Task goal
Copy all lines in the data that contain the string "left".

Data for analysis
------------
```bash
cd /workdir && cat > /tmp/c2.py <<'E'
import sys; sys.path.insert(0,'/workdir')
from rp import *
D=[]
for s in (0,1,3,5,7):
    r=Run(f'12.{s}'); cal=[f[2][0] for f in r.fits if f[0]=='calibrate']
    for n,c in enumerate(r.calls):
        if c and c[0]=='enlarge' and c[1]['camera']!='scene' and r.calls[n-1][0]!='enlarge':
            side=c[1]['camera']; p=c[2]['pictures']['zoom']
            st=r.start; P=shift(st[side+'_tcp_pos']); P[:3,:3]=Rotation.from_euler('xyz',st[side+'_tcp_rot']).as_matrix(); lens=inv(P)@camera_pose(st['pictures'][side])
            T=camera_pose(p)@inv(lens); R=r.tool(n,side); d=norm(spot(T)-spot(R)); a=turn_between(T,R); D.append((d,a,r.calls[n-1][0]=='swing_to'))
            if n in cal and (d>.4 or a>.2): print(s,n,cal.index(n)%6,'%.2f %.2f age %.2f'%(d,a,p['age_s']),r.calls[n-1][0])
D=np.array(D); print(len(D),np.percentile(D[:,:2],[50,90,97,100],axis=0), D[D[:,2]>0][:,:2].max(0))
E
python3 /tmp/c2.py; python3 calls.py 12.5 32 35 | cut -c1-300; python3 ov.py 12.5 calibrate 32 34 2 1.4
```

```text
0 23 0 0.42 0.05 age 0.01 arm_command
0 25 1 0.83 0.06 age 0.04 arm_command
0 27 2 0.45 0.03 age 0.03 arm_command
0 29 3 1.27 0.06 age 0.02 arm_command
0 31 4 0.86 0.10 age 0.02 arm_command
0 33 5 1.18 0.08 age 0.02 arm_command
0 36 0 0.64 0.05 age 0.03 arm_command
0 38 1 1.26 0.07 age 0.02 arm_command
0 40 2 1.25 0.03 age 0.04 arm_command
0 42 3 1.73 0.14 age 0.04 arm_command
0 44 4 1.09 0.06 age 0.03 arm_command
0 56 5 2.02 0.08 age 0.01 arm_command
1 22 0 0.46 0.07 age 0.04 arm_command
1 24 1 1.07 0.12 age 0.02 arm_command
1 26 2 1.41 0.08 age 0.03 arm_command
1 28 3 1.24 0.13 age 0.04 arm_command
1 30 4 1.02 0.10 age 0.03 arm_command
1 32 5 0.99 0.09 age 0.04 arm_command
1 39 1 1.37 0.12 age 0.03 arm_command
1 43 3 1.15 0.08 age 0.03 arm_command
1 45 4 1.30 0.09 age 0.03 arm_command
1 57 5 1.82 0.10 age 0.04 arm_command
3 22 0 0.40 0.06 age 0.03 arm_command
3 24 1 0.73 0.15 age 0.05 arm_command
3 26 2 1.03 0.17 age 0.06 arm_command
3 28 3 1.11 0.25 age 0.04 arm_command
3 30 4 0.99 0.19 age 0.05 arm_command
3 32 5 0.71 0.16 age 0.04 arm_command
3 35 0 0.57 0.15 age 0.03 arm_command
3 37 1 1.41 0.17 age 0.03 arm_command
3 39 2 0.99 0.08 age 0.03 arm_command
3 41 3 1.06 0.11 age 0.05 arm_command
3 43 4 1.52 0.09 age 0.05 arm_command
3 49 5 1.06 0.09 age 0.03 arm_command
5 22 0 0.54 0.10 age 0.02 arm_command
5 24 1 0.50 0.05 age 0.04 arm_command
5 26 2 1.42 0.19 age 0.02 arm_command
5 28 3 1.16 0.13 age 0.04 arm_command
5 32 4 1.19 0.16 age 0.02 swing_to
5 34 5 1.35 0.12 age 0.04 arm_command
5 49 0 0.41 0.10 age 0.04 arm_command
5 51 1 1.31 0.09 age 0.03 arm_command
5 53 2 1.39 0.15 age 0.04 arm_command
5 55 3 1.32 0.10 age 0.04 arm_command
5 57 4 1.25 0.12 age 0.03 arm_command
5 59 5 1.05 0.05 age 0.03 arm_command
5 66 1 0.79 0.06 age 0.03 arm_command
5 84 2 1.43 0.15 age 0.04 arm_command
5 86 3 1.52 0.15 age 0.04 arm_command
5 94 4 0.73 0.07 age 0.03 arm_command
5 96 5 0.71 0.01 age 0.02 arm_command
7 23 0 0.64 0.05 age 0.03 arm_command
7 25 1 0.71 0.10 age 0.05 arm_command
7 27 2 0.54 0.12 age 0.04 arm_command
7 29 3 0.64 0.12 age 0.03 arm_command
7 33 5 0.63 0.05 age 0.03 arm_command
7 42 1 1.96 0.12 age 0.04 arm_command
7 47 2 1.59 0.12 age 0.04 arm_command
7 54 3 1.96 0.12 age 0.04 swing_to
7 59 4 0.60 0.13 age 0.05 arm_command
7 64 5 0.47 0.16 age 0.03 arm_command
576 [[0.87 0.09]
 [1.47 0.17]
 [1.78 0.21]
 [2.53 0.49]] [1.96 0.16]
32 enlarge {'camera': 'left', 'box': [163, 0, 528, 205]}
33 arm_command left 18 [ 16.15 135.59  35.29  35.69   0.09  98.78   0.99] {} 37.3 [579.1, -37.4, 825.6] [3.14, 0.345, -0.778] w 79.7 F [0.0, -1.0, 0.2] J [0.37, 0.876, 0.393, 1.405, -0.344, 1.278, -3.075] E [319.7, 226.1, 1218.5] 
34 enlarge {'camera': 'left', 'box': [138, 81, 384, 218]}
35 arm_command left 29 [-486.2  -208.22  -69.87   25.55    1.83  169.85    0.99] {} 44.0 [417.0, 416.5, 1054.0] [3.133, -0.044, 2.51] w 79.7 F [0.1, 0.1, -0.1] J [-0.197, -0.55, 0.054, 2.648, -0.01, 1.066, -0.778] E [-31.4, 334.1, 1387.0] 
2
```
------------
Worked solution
32 enlarge {'camera': 'left', 'box': [163, 0, 528, 205]}
33 arm_command left 18 [ 16.15 135.59  35.29  35.69   0.09  98.78   0.99] {} 37.3 [579.1, -37.4, 825.6] [3.14, 0.345, -0.778] w 79.7 F [0.0, -1.0, 0.2] J [0.37, 0.876, 0.393, 1.405, -0.344, 1.278, -3.075] E [319.7, 226.1, 1218.5] 
34 enlarge {'camera': 'left', 'box': [138, 81, 384, 218]}
35 arm_command left 29 [-486.2  -208.22  -69.87   25.55    1.83  169.85    0.99] {} 44.0 [417.0, 416.5, 1054.0] [3.133, -0.044, 2.51] w 79.7 F [0.1, 0.1, -0.1] J [-0.197, -0.55, 0.054, 2.648, -0.01, 1.066, -0.778] E [-31.4, 334.1, 1387.0] 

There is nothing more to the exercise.